The UFC’s global fan base grew to more than 278 million in 2017, with the promotion reaching 1.1 billion households in 163 countries. 

In 2019, UFC reportedly had $900 million in revenue and smashed all the financial records out of the park. Even with the pandemic, White reported the promotion did even better in 2020, breaking company records. 

Social media is massive in today’s world and the UFC’s number’s are surging by the year with a sky-high amount of followers. Their Instagram has 28.7 million followers, YouTube has 12.2 million subscribers, another 8.7 million followers are on their Twitter page, with Facebook pushing on with 28.3 million likes.

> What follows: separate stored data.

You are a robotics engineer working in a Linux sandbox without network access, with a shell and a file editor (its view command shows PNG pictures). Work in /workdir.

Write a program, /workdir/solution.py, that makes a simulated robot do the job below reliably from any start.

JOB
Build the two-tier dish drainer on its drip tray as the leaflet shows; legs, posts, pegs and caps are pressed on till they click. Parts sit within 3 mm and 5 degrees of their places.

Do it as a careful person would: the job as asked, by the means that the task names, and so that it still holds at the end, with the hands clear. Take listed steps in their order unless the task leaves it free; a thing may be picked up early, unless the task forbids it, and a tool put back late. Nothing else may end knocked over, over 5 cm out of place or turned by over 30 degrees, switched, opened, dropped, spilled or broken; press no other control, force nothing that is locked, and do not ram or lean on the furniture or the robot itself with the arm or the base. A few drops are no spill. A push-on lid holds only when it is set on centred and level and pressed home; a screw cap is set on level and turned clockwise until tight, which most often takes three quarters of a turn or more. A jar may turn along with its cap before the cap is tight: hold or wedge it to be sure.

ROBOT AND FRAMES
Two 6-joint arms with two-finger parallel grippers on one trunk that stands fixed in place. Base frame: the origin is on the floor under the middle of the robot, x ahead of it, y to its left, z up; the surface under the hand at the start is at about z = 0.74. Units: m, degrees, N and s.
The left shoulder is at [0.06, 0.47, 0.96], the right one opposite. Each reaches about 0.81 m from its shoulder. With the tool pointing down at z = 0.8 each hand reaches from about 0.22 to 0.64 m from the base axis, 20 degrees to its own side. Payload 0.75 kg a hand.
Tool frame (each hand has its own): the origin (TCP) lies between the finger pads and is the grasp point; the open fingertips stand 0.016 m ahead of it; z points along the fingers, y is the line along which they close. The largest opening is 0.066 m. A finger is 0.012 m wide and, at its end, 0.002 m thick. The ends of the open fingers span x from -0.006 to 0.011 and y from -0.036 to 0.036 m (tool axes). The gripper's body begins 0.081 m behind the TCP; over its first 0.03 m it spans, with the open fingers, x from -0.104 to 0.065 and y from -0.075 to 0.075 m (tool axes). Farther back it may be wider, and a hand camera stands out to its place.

How Much Has the UFC Grown?

To sum it up in two words… A boatload. The company’s brand value has improved ridiculous amounts in recent years, having increased by 335 percent in a single year at one stage, with the popularity of their star fighters McGregor, and previously, Rousey building the promotion. 

The UFC employs fighters worldwide and at the end of 2020, the UFC roster consisted of 724 active fighters (117 women and 607 men). To add, this is from as many as 71 countries. 

Every year, the promotion looks to host 40+ events, with the current pandemic, majority of the events being hosted in the UFC Apex in Las Vegas. The pandemic was a reason for Fight Island to be created in Abu Dhabi, but when these hard times are over, we will be seeing the UFC back in locations such as London, Rio and Stockholm.